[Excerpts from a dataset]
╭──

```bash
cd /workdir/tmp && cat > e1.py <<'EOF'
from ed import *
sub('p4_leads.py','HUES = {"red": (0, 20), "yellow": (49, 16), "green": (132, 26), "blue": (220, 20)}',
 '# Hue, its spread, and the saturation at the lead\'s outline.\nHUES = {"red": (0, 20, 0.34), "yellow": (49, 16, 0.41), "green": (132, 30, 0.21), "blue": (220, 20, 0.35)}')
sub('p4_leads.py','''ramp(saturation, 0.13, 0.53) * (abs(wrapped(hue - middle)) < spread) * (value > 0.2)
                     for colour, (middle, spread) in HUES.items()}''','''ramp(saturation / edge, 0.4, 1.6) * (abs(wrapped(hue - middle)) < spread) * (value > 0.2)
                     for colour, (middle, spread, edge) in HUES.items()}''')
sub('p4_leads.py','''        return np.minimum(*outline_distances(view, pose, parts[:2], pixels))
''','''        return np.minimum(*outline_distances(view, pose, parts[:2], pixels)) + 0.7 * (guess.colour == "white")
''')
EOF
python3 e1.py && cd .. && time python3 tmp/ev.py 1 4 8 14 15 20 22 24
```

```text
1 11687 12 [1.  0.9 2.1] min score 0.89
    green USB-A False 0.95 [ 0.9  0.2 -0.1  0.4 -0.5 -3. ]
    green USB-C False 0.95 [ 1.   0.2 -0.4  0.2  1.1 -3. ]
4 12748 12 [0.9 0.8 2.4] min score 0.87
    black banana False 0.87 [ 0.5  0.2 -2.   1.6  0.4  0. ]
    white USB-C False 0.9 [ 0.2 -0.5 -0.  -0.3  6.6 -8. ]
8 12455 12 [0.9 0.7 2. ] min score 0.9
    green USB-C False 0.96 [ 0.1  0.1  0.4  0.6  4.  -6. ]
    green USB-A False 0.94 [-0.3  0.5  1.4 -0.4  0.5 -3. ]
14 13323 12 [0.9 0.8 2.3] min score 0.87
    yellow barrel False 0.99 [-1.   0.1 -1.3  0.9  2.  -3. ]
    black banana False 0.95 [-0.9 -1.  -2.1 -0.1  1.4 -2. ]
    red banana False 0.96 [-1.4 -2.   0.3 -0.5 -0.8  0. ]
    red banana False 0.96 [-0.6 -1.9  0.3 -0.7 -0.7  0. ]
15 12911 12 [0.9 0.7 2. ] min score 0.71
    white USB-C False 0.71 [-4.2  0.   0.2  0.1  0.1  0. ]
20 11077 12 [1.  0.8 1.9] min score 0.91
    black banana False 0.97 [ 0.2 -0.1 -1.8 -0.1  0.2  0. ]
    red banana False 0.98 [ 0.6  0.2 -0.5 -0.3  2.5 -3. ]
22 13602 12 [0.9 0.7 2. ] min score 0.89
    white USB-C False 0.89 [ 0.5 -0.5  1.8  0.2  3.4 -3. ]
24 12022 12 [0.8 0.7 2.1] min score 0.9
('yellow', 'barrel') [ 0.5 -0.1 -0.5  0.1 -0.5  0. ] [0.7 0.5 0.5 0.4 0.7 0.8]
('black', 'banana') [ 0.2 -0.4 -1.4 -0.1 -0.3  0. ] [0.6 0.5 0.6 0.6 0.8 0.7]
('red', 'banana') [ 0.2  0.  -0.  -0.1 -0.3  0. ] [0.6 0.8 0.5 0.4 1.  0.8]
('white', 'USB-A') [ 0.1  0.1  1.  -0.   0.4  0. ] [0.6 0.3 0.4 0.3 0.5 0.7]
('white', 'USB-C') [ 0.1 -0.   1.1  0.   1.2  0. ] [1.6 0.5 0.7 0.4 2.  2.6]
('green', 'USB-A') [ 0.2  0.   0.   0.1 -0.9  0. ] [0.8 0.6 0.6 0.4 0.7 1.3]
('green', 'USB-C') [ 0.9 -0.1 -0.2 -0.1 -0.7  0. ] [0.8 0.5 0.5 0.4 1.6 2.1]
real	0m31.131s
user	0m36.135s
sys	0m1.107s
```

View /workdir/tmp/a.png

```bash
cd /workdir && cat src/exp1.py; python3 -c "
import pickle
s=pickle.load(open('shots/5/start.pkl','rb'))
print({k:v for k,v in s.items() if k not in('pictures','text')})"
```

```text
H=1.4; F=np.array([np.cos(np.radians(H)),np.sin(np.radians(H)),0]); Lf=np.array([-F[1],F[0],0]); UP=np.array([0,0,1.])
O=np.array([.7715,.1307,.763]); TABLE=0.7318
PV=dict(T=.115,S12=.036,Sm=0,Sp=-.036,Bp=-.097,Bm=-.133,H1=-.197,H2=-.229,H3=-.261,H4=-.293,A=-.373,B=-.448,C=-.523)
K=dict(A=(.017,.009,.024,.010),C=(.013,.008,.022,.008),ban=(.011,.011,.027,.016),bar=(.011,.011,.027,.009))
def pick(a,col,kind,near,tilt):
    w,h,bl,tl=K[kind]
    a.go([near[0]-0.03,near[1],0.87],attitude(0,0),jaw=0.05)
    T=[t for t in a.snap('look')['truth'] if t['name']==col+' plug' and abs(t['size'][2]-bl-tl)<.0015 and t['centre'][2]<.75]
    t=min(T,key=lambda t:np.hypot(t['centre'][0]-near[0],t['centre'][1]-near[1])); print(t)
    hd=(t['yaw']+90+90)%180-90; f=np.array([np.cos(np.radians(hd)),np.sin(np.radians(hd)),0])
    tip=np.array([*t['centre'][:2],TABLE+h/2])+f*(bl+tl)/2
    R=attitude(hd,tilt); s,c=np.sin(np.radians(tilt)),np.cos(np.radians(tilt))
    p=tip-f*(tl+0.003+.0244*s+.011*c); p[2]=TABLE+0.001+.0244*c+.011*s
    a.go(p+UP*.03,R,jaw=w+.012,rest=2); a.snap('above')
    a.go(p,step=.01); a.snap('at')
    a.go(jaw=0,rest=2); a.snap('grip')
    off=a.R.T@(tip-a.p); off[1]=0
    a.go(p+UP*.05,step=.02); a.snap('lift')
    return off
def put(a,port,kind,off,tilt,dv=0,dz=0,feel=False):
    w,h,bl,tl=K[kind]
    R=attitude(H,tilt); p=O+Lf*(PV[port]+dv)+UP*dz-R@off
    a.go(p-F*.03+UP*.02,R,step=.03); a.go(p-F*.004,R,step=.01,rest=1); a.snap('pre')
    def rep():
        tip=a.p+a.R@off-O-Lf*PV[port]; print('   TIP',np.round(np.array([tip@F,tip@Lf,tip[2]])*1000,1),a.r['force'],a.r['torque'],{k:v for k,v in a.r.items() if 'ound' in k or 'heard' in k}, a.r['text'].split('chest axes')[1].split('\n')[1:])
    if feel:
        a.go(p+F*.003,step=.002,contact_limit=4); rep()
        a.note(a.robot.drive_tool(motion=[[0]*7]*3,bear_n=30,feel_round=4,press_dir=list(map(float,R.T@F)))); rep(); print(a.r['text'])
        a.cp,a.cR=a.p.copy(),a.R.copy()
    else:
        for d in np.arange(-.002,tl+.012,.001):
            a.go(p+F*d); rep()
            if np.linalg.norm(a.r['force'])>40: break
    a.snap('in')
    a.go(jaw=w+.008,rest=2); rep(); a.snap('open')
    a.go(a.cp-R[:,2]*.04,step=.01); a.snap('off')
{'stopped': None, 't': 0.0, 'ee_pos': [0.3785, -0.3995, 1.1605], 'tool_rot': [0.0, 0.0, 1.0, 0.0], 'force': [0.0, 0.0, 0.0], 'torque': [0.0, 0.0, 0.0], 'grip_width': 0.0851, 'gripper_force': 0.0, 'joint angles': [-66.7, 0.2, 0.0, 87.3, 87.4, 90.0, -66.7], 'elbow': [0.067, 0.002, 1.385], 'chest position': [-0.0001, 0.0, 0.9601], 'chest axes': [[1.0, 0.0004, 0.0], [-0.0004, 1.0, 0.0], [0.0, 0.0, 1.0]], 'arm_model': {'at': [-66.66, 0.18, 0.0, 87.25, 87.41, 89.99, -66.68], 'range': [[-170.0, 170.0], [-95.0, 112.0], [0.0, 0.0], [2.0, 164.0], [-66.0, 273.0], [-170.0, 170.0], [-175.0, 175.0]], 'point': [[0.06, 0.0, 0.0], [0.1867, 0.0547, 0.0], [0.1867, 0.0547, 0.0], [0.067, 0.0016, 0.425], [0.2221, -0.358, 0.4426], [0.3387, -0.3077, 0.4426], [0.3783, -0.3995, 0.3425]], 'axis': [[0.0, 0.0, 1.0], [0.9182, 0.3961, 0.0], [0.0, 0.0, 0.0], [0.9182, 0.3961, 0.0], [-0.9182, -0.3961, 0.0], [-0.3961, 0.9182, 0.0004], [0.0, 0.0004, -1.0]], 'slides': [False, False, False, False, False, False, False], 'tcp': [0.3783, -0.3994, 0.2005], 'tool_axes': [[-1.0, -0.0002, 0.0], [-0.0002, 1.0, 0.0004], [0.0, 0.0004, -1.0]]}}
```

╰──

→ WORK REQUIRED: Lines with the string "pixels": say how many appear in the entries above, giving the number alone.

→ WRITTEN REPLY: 2